The Asya of memory laughed at something her Captain had said. Conall glided through a series of steps, and the music played on.

"Is he alive?"

"No. He died in the bombings."

Shyla, then, really had been left alone in the world. Orphaned by the war, like him.

"And you? How did you..."

Doll and woman both glanced askance. He sensed the instant tension.

"I'm sorry," he said. "You needn't say."

"Be assured, sir...I would regale you with all, if we but had the time."

These words, part of the vision, nonetheless rang true, and her mystifying eyes flashed at him.

"You are stunning, Miss Kariyeva," he murmured with the memory of the nameless Captain. "A treasure of the stage. Tell me, has your company not considered coming to London?"

"Thank you, sir." Her cheeks pinkened. "I'm afraid, though, with the war, we have found it quite difficult to think about performances abroad."

"Why have you come to me?" Conall asked in a whisper. "Why now?"

"I came for her."

It hung between them as their visions danced. Conall tightened his grip on her while the ballroom memory began to dim, but she stroked his cheek, reassuring.

"Is she in danger?" he hissed.

"Oh, dear one..."

The scene in memory changed. The dance floor disappeared; no more crowd, no grand music leading them into dance. The gentle strains of something quieter and more personal drifted from a little radio on a dresser, as the doll brought him to a room in Paris facing out on a view of the Eiffel Tower. Long white curtains billowed in a night wind, cool breeze buffeting skin electric for touch, to be touched, stroked, raked by Asya Kariyeva's tiny fingernails. The fresh hint of lavender perfumed her skin as his hands unraveled the white dress from her body, her Captain breathing hard between kisses to her neck, shoulders, and lips.

The doll pressed close to Conall, turning into the circle of his arms and pulling his hands to meet her over her chest, where her heart should be. Conall pulled her close, resting his head between her neck and shoulder, as she tilted her head to let him press his lips to her neck.

She whispered in his ear—he would have sworn her true, porcelain lips moved as the husky, voiceless words stole all the animation from the vision, silenced the memory of the radio, and everything faded away except the loud beat of their hearts.

"We are
all
in danger."

Chapter Seventeen

E
verything slipped away, and the doll brought him back to reality, pulling him into a kiss. Conall reacted, forgetting everything for the moment: he tightened his grip on her body, and underneath his pants, his erection already strained for her. He began pulling the ribbons away from her limbs, even as a new blindfold of gray silk crisscrossed over her eyes, hiding them again.

His hands found her breasts, smooth and beautiful, and he covered each with one palm possessively. Her throat, perfect white pillar, delighted him with its flawless stone smoothness.
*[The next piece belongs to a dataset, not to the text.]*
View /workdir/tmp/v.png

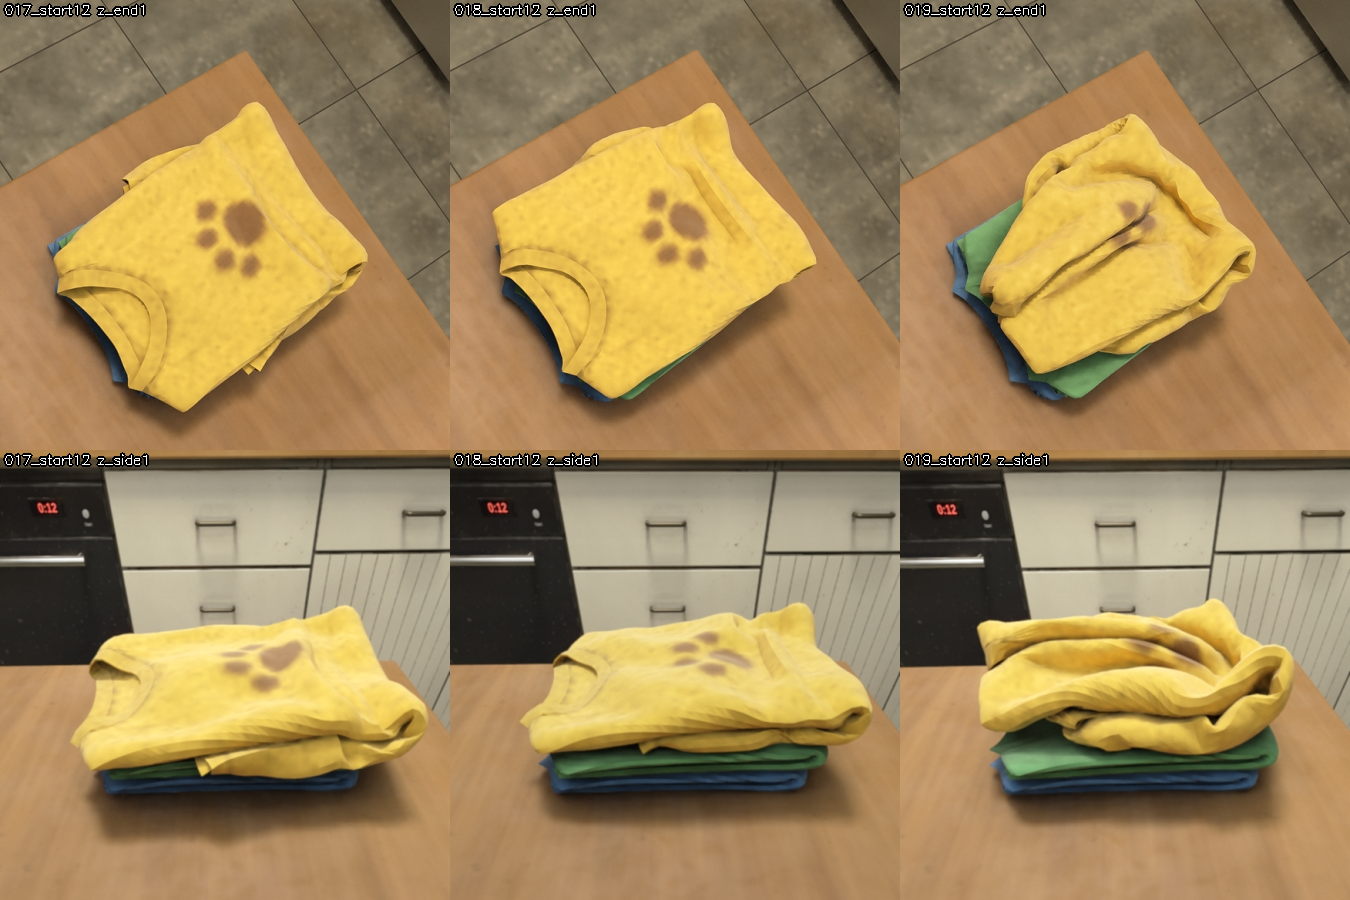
The doll stepped out of the circle of his arms, but she did not let go of his hands. Instead she guided him, a girl leading her lover away, farther upstream, leaving the graveyard behind.

She brought him along in a playful step that was half-skipping, half-dancing, until she brought him up to a grassy bluff in the bend of river. There she paused, gazing at the sweep of broad countryside before her. Conall could see the main road in the distance—the same one where, farther along to the north and east, he had been accosted by thieves. Whitetail Knoll stretched out on their right, quiet and dark save for some few lights in the dark morning hours.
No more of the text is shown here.